The difference between rmax and rmin in Table 1 is rather small. Optimization was also tried with all cylinders of exactly the same radius, as in Figure 1. The obtained optimum, with cylinders of radius 4.2503 mm and slightly modified values for the other parameters, was almost as good as the one presented in Table 1. The advantages with cylinders of different sizes are expected to be more significant in more complicated filtering cases, involving, for example, more than one frequency band.
5. Conclusions
The layer multiple-scattering (LMS) method is a fast semianalytical technique for computing scattering from layers including periodic scatterer lattices. For the 2D case with cylindrical scatterers and any solid angle direction of an incident plane wave, an extension has been made to scatterer lattices with cylindrical scatterers of two different sizes in the same horizontal plane.

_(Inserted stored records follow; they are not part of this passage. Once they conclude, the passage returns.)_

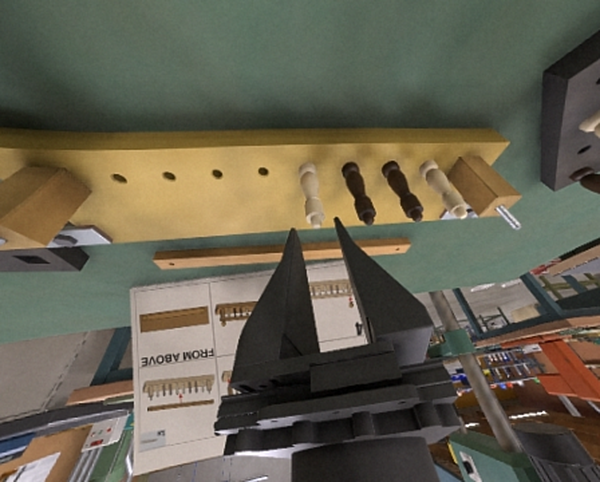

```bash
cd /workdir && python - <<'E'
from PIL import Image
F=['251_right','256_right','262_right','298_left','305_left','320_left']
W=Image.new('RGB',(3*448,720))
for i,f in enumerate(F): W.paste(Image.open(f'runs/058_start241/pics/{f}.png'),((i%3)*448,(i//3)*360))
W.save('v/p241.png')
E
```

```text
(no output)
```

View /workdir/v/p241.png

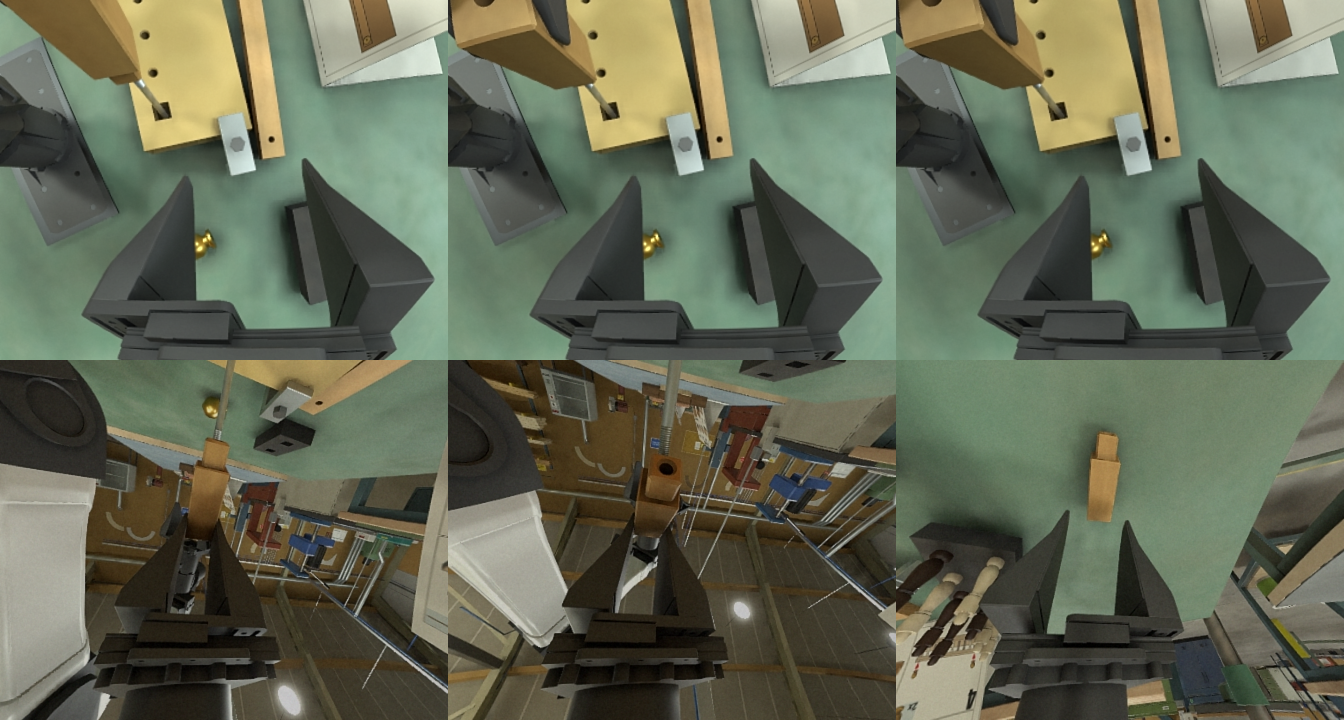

Global optimization methods from inverse theory are useful for designing PC slabs with desirable properties. A differential evolution algorithm has been applied here to position and widen an “absolute” band gap for a certain 2D PC slab. Although only limited angle intervals for the direction of incidence were included for the optimization, small transmittance was achieved for all solid angles specifying the direction of the incident wave.
The possibility to include cylindrical scatterers of two different sizes in the same horizontal plane provides an additional degree of freedom that can be useful for PC design purposes. In the presented example, with its specification of objective function and search intervals for the parameters, however, the difference between the optimal cylinder radii was rather small and the improvement only marginal. The additional flexibility is expected to be more important in more complicated filtering applications. For example, specified regions in frequency-angle space with large transmittance could be desired in addition to specified regions with small transmittance.
Acknowledgment
Alexander Moroz kindly provided his Fortran routine for calculation of lattice sums.